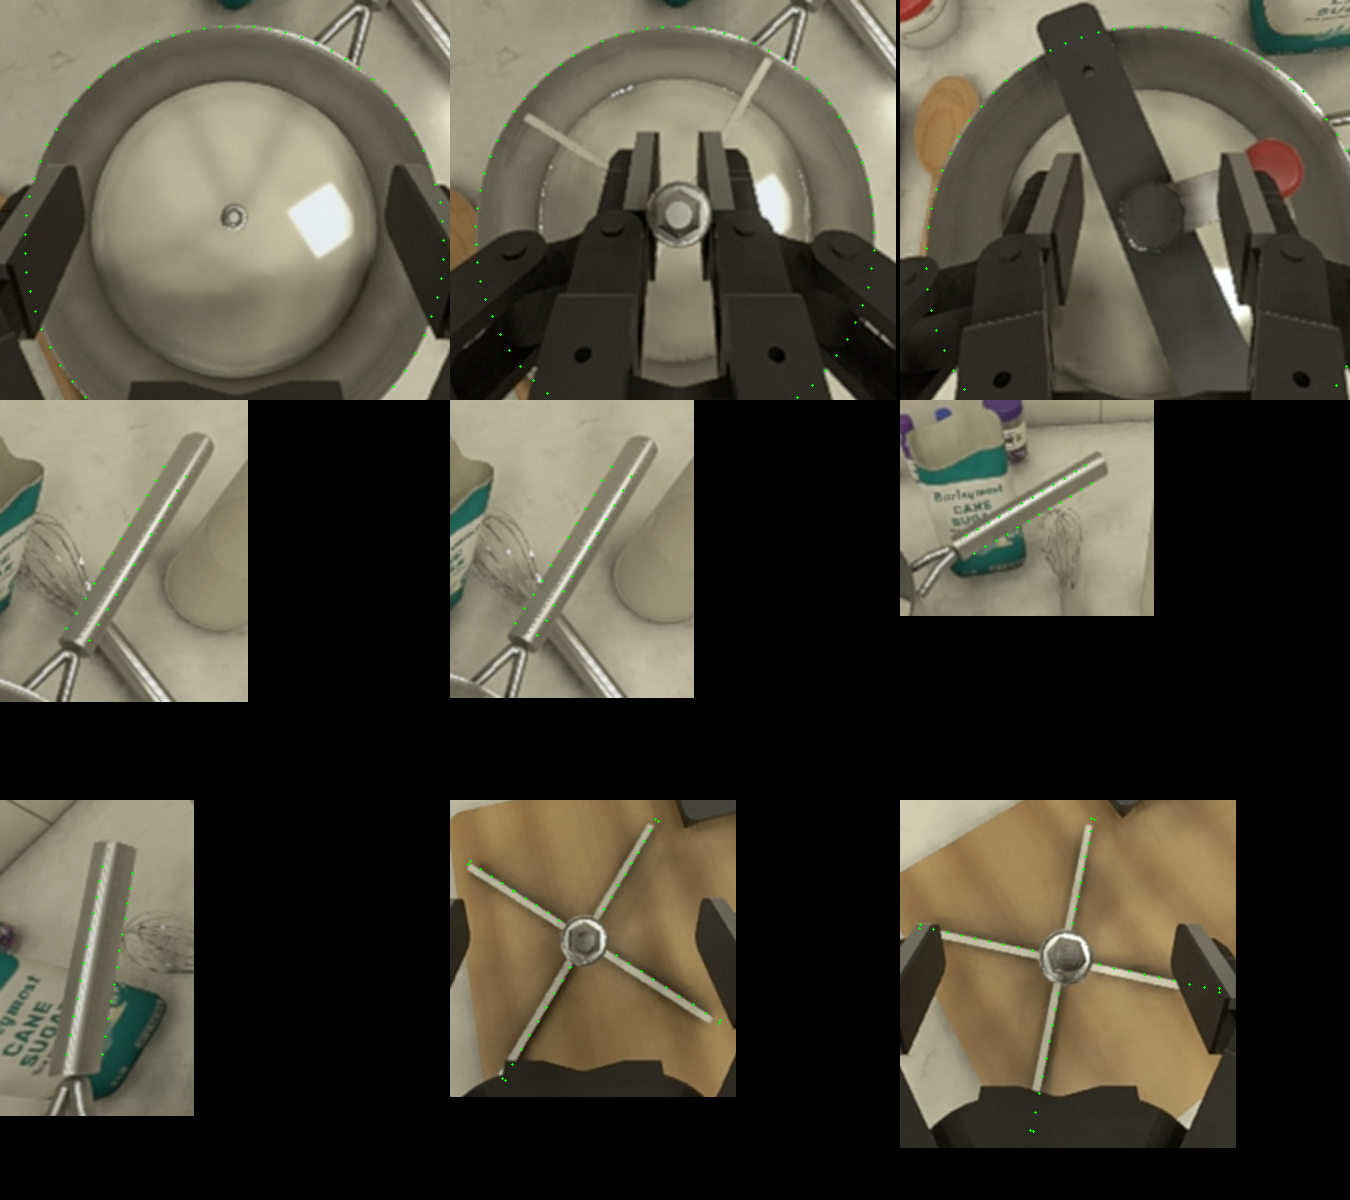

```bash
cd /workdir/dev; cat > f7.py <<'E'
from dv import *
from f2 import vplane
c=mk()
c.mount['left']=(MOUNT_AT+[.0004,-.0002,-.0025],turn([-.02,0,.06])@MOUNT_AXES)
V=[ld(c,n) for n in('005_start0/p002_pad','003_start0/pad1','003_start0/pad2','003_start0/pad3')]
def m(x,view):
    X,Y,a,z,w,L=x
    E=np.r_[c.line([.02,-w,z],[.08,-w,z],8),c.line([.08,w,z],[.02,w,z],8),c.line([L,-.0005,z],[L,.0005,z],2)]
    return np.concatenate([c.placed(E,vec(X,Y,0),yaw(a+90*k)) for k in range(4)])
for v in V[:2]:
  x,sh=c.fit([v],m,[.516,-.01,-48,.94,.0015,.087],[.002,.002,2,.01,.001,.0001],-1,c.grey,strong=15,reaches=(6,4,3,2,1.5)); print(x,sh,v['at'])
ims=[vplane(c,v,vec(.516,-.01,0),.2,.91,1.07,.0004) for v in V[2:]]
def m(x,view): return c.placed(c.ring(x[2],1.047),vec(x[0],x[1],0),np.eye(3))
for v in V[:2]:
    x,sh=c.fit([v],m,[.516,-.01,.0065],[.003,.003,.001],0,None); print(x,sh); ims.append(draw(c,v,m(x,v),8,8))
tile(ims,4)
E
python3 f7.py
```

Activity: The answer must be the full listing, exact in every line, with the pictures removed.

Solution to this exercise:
```bash
cd /workdir/dev; cat > f7.py <<'E'
from dv import *
from f2 import vplane
c=mk()
c.mount['left']=(MOUNT_AT+[.0004,-.0002,-.0025],turn([-.02,0,.06])@MOUNT_AXES)
V=[ld(c,n) for n in('005_start0/p002_pad','003_start0/pad1','003_start0/pad2','003_start0/pad3')]
def m(x,view):
    X,Y,a,z,w,L=x
    E=np.r_[c.line([.02,-w,z],[.08,-w,z],8),c.line([.08,w,z],[.02,w,z],8),c.line([L,-.0005,z],[L,.0005,z],2)]
    return np.concatenate([c.placed(E,vec(X,Y,0),yaw(a+90*k)) for k in range(4)])
for v in V[:2]:
  x,sh=c.fit([v],m,[.516,-.01,-48,.94,.0015,.087],[.002,.002,2,.01,.001,.0001],-1,c.grey,strong=15,reaches=(6,4,3,2,1.5)); print(x,sh,v['at'])
ims=[vplane(c,v,vec(.516,-.01,0),.2,.91,1.07,.0004) for v in V[2:]]
def m(x,view): return c.placed(c.ring(x[2],1.047),vec(x[0],x[1],0),np.eye(3))
for v in V[:2]:
    x,sh=c.fit([v],m,[.516,-.01,.0065],[.003,.003,.001],0,None); print(x,sh); ims.append(draw(c,v,m(x,v),8,8))
tile(ims,4)
E
python3 f7.py
```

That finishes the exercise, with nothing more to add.